High school intern today…transportation employee tomorrow?

Posted on June 4, 2019 by Heather Redfern - Also by this author

Angel Maldonado, removing cables prior to servicing a bus battery at SEPTA’s Midvale Shop.
SEPTA
Angel Maldonado, removing cables prior to servicing a bus battery at SEPTA’s Midvale Shop.
SEPTA
High school students don’t always have access to real-world learning and hands-on training. These kinds of experiences can be invaluable for students when making post-secondary education and career-path decisions. Internship programs that provide such experiences can be beneficial employment recruitment tools for the organizations that extend them and the participating students.

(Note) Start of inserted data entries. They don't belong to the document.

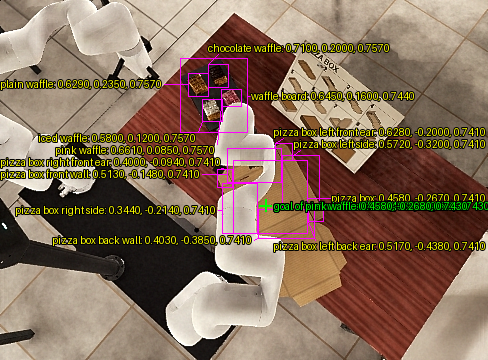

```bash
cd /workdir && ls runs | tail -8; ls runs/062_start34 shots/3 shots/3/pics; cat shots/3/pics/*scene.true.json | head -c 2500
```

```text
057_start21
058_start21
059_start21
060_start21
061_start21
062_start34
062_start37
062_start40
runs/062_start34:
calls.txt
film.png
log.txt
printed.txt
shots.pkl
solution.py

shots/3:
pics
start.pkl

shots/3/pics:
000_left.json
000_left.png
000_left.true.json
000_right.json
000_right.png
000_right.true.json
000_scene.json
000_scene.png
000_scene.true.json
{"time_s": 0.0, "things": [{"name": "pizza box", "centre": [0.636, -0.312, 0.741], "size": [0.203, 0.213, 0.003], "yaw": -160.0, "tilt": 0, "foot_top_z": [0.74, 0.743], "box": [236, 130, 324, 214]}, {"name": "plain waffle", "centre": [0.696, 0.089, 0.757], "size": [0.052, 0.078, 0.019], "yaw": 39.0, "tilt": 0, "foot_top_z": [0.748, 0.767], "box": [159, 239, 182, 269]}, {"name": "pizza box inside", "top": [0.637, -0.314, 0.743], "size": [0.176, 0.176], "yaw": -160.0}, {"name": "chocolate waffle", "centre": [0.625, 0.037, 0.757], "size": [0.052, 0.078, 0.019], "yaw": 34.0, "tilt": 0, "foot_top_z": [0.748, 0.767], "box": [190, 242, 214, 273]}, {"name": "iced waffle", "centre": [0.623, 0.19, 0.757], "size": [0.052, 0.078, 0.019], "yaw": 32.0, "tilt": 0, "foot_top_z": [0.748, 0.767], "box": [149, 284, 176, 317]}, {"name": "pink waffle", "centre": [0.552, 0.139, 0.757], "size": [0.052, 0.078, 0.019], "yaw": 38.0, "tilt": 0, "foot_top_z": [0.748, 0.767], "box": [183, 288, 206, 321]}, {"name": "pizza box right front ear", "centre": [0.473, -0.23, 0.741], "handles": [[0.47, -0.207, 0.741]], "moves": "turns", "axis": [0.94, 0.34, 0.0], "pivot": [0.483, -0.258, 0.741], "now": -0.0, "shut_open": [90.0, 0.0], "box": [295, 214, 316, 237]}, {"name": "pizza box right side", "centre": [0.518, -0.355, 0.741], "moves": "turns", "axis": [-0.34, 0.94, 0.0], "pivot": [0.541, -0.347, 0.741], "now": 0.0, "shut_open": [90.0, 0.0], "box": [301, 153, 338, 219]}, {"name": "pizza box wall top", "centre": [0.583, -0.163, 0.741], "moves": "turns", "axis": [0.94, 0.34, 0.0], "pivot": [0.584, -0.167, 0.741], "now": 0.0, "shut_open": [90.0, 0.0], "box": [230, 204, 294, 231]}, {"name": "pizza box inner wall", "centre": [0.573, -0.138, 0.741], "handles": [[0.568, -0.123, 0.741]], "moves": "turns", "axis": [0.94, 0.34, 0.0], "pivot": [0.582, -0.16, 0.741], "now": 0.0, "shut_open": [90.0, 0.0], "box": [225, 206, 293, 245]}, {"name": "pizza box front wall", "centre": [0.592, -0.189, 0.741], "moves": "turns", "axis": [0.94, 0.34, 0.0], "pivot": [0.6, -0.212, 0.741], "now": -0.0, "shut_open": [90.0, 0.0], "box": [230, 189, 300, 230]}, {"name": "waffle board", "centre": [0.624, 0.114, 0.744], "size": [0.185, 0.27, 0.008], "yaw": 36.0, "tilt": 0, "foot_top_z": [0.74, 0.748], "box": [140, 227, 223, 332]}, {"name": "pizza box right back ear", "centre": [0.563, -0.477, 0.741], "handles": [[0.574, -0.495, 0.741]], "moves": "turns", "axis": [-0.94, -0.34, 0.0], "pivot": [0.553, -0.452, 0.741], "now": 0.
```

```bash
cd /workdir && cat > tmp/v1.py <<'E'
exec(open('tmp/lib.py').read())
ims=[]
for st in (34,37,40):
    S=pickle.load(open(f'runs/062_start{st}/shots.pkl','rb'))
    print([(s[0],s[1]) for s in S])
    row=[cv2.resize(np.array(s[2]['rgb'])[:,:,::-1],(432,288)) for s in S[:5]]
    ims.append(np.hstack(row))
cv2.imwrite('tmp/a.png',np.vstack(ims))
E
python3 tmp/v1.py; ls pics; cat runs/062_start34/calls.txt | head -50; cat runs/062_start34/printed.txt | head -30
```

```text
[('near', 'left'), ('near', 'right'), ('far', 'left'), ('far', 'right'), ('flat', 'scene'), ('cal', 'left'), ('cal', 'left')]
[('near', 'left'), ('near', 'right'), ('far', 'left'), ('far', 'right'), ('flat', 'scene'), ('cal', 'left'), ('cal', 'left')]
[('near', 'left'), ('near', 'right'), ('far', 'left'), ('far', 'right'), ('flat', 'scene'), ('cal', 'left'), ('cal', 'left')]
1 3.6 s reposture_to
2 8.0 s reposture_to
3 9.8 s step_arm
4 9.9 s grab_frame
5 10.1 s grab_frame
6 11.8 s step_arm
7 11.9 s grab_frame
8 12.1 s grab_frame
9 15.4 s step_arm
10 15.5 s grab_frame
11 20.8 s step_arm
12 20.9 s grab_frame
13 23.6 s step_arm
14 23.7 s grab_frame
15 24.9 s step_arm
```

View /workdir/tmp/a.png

The Southeastern Pennsylvania Transportation Authority (SEPTA) has offered summer internships for high school students for almost all of its 55-year existence. During the 2018-19 academic year, SEPTA welcomed Philadelphia students from three technical schools as part of the High School Business Education Partnership (BEP)—the Authority’s first-ever school-year maintenance program (also the first internship program offered by the SEPTA’s Facilities Maintenance Division). Seven students recently celebrated their graduation from the program — four in Bus Automotive Technology and three in Elevator- Escalator Maintenance. 

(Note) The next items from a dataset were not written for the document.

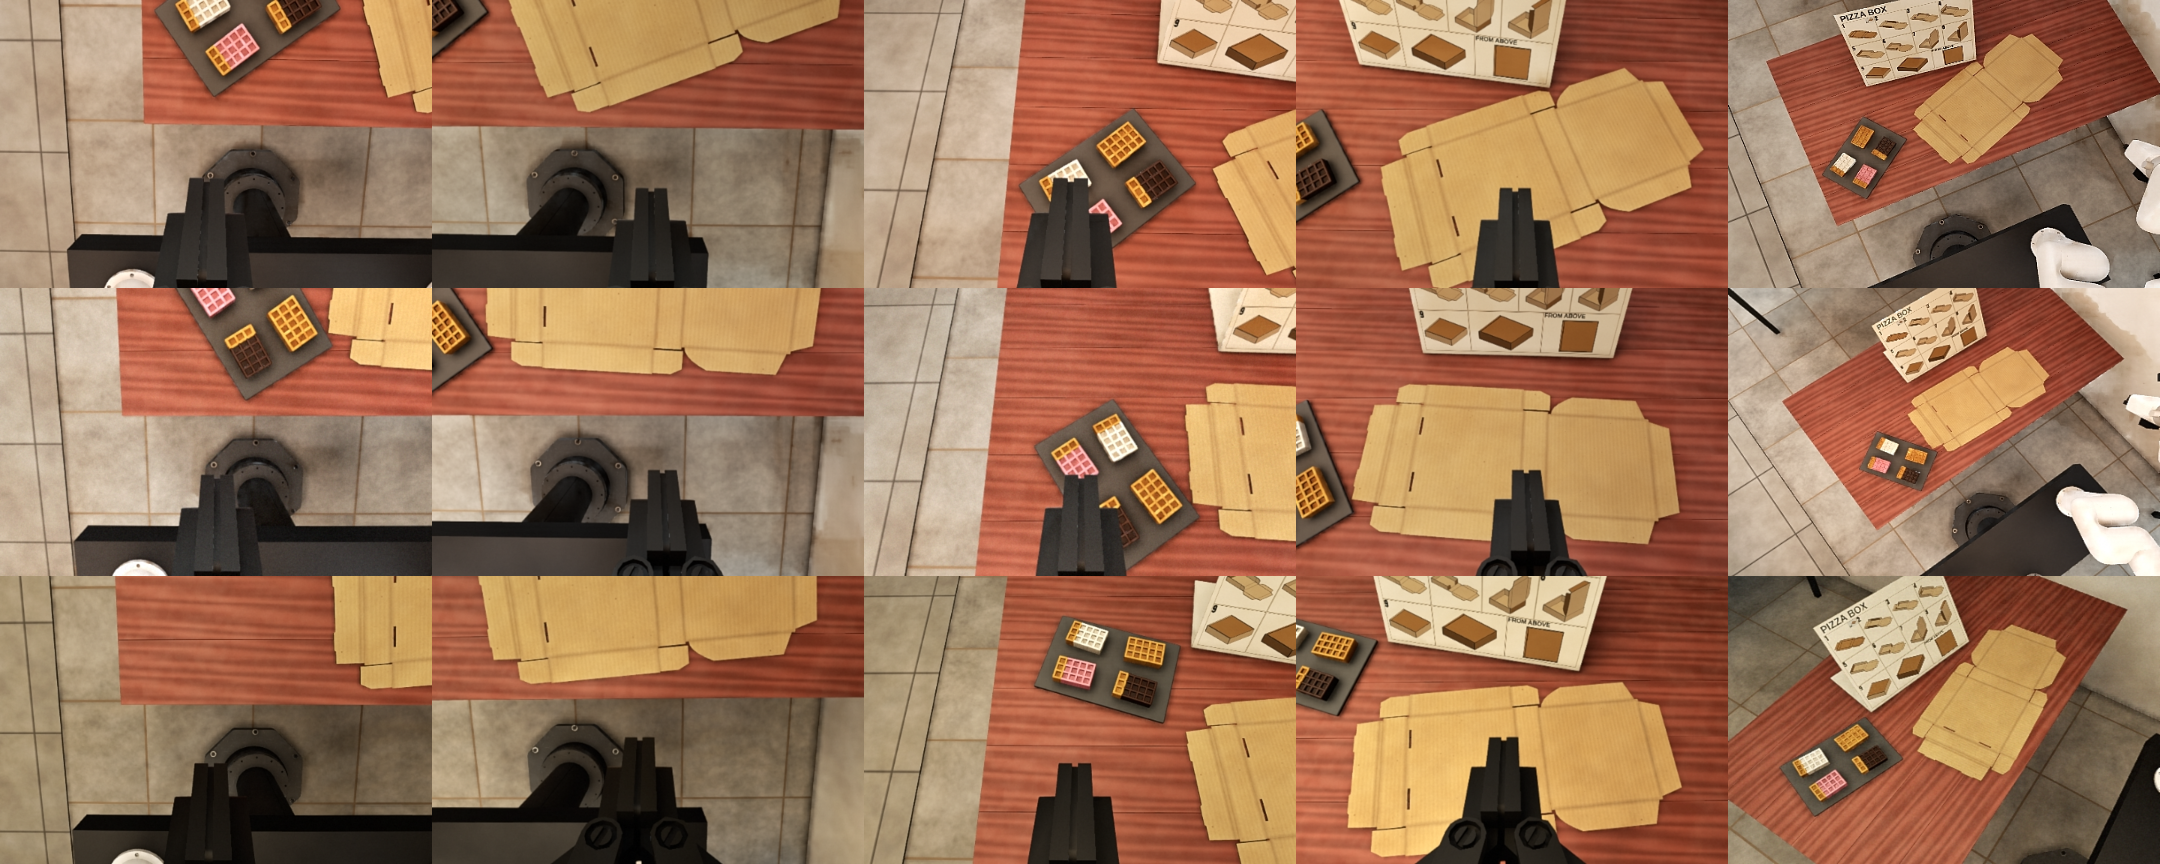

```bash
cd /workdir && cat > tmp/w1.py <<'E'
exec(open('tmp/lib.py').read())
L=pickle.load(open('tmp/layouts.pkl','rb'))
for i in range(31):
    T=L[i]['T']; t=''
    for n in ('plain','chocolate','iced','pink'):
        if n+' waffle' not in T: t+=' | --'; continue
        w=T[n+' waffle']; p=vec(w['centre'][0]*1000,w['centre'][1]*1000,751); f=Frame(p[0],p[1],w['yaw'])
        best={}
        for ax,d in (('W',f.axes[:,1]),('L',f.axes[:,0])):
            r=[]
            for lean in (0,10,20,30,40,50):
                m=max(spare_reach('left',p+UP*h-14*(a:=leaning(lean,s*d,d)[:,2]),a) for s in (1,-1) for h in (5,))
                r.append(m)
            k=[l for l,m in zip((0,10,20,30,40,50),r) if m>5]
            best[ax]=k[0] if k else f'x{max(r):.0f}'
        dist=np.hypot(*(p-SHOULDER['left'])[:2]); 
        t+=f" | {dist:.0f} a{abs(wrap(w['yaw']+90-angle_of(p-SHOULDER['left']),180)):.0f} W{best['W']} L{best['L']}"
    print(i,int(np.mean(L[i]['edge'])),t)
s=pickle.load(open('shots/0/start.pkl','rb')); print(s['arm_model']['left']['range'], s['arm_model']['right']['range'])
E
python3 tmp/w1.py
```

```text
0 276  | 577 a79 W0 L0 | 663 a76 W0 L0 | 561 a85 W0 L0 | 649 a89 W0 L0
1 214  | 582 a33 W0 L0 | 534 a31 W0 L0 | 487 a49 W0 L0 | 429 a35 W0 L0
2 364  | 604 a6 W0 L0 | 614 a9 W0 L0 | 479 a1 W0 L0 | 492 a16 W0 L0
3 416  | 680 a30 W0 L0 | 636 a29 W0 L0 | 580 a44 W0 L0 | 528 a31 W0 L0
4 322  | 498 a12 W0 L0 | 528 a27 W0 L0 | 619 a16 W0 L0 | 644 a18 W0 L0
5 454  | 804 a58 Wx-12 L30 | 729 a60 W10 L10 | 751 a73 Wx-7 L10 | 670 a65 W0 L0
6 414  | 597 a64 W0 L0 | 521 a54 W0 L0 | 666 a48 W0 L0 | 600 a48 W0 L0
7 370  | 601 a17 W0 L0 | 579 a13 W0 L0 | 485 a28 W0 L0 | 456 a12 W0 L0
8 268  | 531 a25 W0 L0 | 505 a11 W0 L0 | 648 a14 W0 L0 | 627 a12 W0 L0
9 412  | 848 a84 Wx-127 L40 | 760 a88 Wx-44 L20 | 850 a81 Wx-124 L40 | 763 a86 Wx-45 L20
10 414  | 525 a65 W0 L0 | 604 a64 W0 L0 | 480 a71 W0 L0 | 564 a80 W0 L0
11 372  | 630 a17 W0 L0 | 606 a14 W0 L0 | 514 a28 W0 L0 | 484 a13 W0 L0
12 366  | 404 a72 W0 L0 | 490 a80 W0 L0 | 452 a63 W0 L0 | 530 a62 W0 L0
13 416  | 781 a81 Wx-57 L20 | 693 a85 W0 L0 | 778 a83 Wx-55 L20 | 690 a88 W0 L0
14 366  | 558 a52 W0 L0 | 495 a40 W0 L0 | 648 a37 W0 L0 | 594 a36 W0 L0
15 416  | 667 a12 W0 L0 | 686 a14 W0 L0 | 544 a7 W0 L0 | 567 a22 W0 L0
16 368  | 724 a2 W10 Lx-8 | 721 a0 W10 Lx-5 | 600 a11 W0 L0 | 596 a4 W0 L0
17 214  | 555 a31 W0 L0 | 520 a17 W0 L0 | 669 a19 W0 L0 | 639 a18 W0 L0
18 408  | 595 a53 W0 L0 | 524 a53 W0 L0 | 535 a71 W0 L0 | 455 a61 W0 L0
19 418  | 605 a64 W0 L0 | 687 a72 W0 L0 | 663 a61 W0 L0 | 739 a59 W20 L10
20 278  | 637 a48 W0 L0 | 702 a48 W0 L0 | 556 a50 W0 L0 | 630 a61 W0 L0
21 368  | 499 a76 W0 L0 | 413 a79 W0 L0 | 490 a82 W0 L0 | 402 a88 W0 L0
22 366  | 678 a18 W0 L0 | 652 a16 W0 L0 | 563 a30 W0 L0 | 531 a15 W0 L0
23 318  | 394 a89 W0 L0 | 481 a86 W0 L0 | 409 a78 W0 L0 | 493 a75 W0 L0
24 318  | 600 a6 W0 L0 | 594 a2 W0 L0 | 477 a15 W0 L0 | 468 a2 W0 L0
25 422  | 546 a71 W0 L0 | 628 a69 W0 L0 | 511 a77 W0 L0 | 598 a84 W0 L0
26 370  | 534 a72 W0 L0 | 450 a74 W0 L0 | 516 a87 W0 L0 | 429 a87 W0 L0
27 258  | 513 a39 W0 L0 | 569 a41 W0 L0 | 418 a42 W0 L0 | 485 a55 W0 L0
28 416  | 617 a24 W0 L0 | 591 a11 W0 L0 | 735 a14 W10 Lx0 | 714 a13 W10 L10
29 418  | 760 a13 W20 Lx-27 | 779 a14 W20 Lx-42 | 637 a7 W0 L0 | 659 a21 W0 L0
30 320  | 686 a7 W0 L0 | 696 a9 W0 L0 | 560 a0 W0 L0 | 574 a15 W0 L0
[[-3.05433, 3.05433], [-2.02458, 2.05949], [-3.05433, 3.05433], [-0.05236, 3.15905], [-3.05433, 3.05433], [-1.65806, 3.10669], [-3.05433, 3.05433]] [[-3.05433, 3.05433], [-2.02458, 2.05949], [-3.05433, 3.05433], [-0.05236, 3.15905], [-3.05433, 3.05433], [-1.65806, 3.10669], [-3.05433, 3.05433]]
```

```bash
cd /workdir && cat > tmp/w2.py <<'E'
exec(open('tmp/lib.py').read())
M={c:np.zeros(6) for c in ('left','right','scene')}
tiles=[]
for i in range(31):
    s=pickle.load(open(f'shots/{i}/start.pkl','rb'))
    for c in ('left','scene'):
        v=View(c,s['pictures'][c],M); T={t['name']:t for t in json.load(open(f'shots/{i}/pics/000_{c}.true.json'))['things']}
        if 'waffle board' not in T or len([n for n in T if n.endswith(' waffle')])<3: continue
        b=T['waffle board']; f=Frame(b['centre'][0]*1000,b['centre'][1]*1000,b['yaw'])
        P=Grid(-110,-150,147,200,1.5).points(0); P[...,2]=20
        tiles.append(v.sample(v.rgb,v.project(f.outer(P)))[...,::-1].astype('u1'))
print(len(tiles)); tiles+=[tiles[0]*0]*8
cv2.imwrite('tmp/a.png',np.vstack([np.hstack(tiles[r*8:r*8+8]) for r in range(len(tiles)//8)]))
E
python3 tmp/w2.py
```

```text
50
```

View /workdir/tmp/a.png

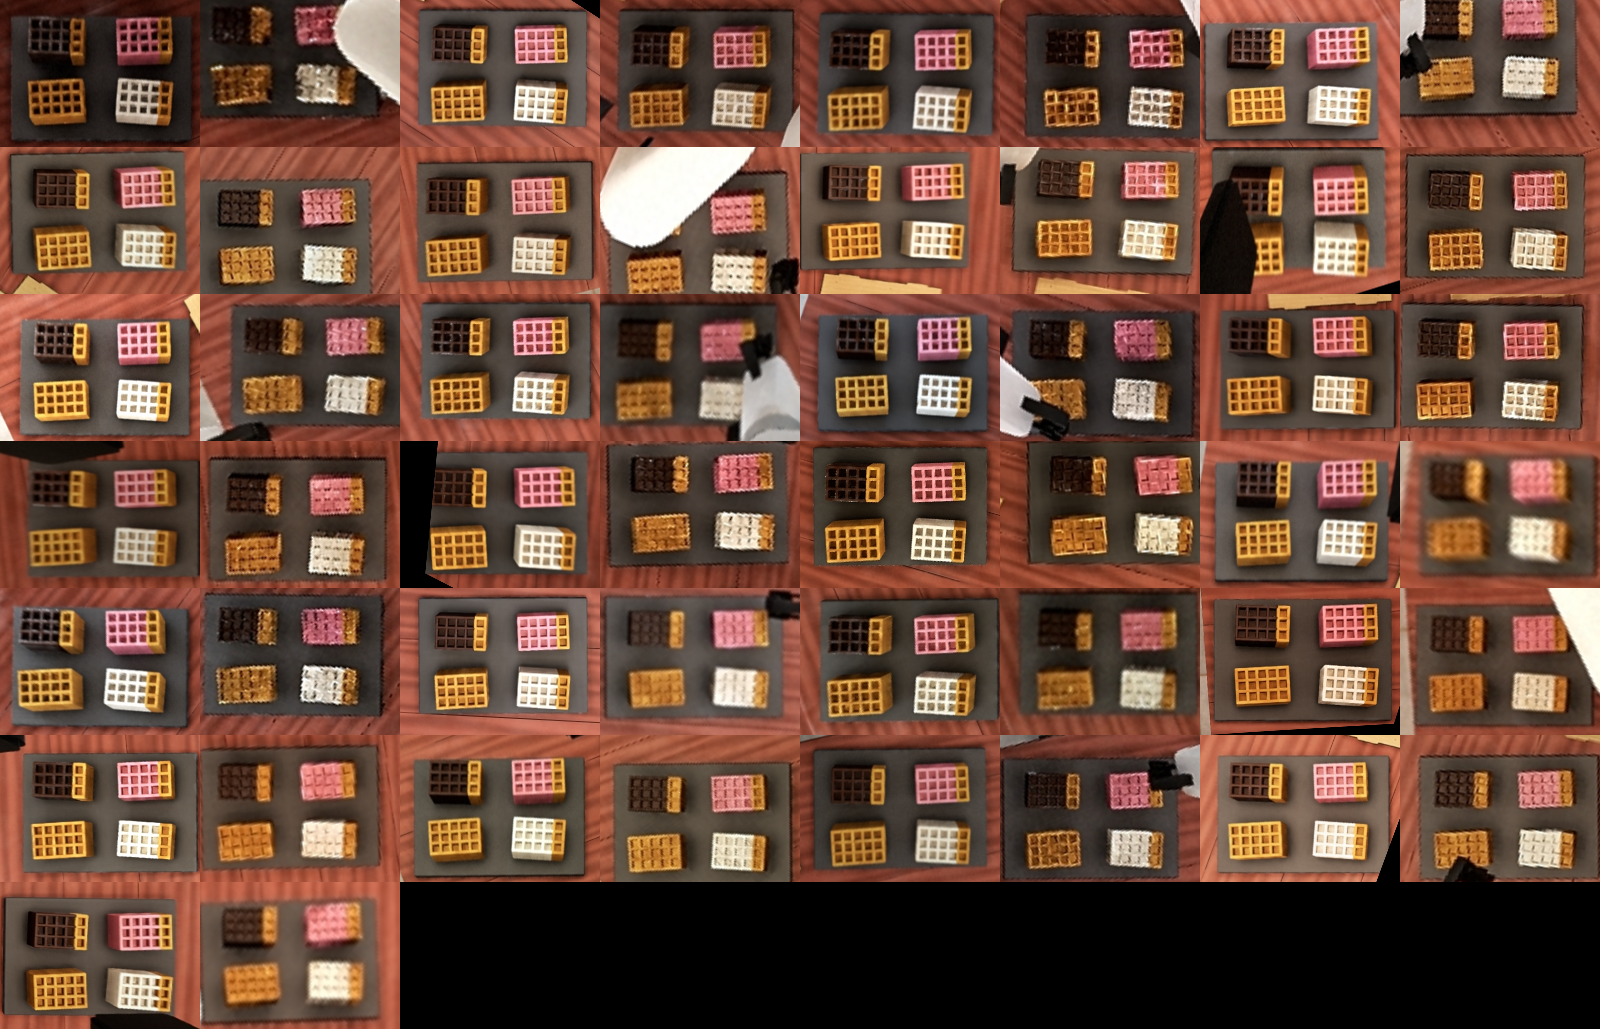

“The unemployment rate is low right now,” said SEPTA GM Jeffrey D. Knueppel. “I always say SEPTA is competing for customers and employees. As we face an aging workforce and a loss of expertise in our skilled trades, we must engage tomorrow’s workers early on in their education.” 

The BEP grant was awarded to Philadelphia Works in partnership with the Philadelphia Youth Network, School District of Philadelphia, SEPTA and Rhoads Industries and designed to give high school students the opportunity to obtain career related work-based learning experiences. Students who met the academic criteria were recommended by their teachers and endorsed by the School District of Philadelphia before being interviewed by SEPTA. From November–May, students worked one eight-hour day a week, from 6 a.m.-3 p.m., and were not allowed to be  absent or late more than three times.

GM Jeff Knueppel talking to students about their experiences. 
SEPTA
GM Jeff Knueppel talking to students about their experiences. 
SEPTA
“The fact that the students were here at 6 a.m. speaks to their dedication,” said Stephanie Deiger, SEPTA assistant GM of Employee Development and Relations.

Students received classroom and on-the-job training. They were each assigned an instructor as they demonstrated inspections and maintenance procedures for the designated departments. Instructors combined theory and practical applications including electrical and shop safety, usage of hand tools and preventative maintenance inspection training.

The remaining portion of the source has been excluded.